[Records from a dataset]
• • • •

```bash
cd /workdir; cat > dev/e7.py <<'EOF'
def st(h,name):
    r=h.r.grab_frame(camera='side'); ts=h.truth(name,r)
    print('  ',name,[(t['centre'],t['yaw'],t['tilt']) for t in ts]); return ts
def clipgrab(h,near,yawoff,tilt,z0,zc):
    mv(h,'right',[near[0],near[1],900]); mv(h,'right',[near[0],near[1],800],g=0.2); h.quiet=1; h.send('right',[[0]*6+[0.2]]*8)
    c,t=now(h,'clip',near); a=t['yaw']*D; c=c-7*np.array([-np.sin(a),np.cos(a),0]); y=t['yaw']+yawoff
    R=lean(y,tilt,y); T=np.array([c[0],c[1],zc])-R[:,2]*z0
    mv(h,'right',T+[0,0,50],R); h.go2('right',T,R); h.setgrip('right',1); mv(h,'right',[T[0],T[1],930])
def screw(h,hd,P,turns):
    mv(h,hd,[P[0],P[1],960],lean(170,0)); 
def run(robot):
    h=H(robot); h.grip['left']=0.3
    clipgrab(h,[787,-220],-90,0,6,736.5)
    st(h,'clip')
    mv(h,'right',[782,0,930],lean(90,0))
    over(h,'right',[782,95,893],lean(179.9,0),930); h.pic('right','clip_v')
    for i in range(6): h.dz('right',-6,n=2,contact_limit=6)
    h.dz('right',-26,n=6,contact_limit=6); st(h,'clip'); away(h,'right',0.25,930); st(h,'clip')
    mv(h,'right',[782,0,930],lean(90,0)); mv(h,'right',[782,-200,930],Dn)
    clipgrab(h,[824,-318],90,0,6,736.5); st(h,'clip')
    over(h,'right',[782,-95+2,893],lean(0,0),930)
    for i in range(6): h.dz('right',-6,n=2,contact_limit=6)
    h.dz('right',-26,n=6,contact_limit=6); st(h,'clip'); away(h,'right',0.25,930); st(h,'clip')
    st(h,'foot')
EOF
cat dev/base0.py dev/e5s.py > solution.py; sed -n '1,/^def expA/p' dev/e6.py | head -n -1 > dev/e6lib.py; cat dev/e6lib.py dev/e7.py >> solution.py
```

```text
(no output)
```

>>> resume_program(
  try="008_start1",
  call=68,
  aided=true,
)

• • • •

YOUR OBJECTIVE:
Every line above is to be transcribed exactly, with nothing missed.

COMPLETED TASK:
```bash
cd /workdir; cat > dev/e7.py <<'EOF'
def st(h,name):
    r=h.r.grab_frame(camera='side'); ts=h.truth(name,r)
    print('  ',name,[(t['centre'],t['yaw'],t['tilt']) for t in ts]); return ts
def clipgrab(h,near,yawoff,tilt,z0,zc):
    mv(h,'right',[near[0],near[1],900]); mv(h,'right',[near[0],near[1],800],g=0.2); h.quiet=1; h.send('right',[[0]*6+[0.2]]*8)
    c,t=now(h,'clip',near); a=t['yaw']*D; c=c-7*np.array([-np.sin(a),np.cos(a),0]); y=t['yaw']+yawoff
    R=lean(y,tilt,y); T=np.array([c[0],c[1],zc])-R[:,2]*z0
    mv(h,'right',T+[0,0,50],R); h.go2('right',T,R); h.setgrip('right',1); mv(h,'right',[T[0],T[1],930])
def screw(h,hd,P,turns):
    mv(h,hd,[P[0],P[1],960],lean(170,0)); 
def run(robot):
    h=H(robot); h.grip['left']=0.3
    clipgrab(h,[787,-220],-90,0,6,736.5)
    st(h,'clip')
    mv(h,'right',[782,0,930],lean(90,0))
    over(h,'right',[782,95,893],lean(179.9,0),930); h.pic('right','clip_v')
    for i in range(6): h.dz('right',-6,n=2,contact_limit=6)
    h.dz('right',-26,n=6,contact_limit=6); st(h,'clip'); away(h,'right',0.25,930); st(h,'clip')
    mv(h,'right',[782,0,930],lean(90,0)); mv(h,'right',[782,-200,930],Dn)
    clipgrab(h,[824,-318],90,0,6,736.5); st(h,'clip')
    over(h,'right',[782,-95+2,893],lean(0,0),930)
    for i in range(6): h.dz('right',-6,n=2,contact_limit=6)
    h.dz('right',-26,n=6,contact_limit=6); st(h,'clip'); away(h,'right',0.25,930); st(h,'clip')
    st(h,'foot')
EOF
cat dev/base0.py dev/e5s.py > solution.py; sed -n '1,/^def expA/p' dev/e6.py | head -n -1 > dev/e6lib.py; cat dev/e6lib.py dev/e7.py >> solution.py
```

```text
(no output)
```

>>> resume_program(
  try="008_start1",
  call=68,
  aided=true,
)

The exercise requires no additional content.